Let’s face it: high school can be a challenge. On top of all the social and personal changes that are inevitable during these years, students undergo a major academic transition. In a time where organization can become a nightmare, missing assignments can easily go unnoticed, and classes can be truly challenging, some Burroughs students are providing a unique solution to their fellow peers through the BHS Counseling Department.
“While I was looking at my students’ quarter grades, I noticed they weren’t reflecting my students’ true ability and potential,” Counselor Stephanie Bailey said. “I also know distance learning is hard for everyone, but it’s the life we have to live right now, so we have to do something to help each other through it.”
Bailey initially reached out to Burroughs students who received a D or F on the first quarter report card.
Run by Burroughs students, an after-school tutoring program is being held Mondays, Tuesdays and Wednesdays from 2:15-3:15 and Thursdays from 2:15-2:45. The goal is to provide students with a source of support, guidance, and consistency to help them navigate confidently through this challenging distance-learning territory. From building task lists to checking grades and developing study skills, students will be provided steadfast overall support.

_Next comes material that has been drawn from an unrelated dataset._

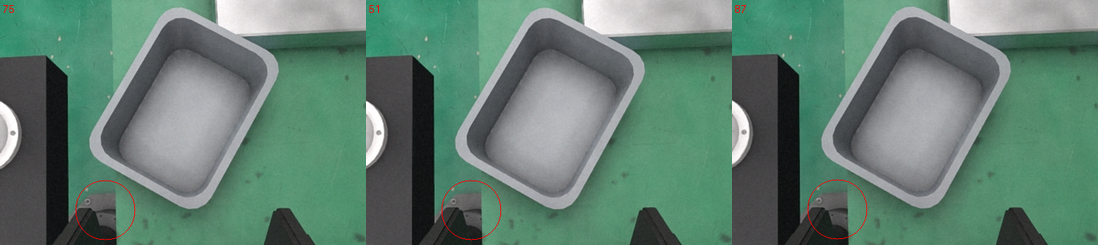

Tutors are focusing on creating confident students with the skills they need to become self-directed learners. Whether it’s explaining concepts in math, English, or the sciences, peer tutors help with all aspects of the learning process.
“With my three-year experience in high school, I know how high school works,” junior Daniel Stone said. “It is my passion to teach others and I love helping other students succeed!”
A benefit of the peer tutoring is the small group size. Students are guaranteed to receive personalized feedback targeted to their own learning process.
“I am able to think critically about problems and how to solve them,” sophomore Diego Ramos said. “With individualized attention, I am able to build skills that help me overcome the challenges I would face in a regular classroom setting.”
Students also have more opportunities to ask questions that will make learning personal for them, which improves their retention rates and engagement. More engagement and success will translate to more confidence and fewer unproductive or dissociative behaviors. Students who have access to some type of tutoring usually will see their academic performance improve. Of course, this isn’t just great for kids – often their parents will feel much better too.
Whether it’s from simply needing help to learning a subject, peer tutors encourage students to join them to meet the academic needs of their courses.
Principal Carrie Cope expressed her support for the new program.
For more information, contact your school counselor or email Bailey at [email protected] Meetings will be run through Zoom.
“Frankly, distance learning is quite a challenge for all of us, but together we can succeed!” Bailey said.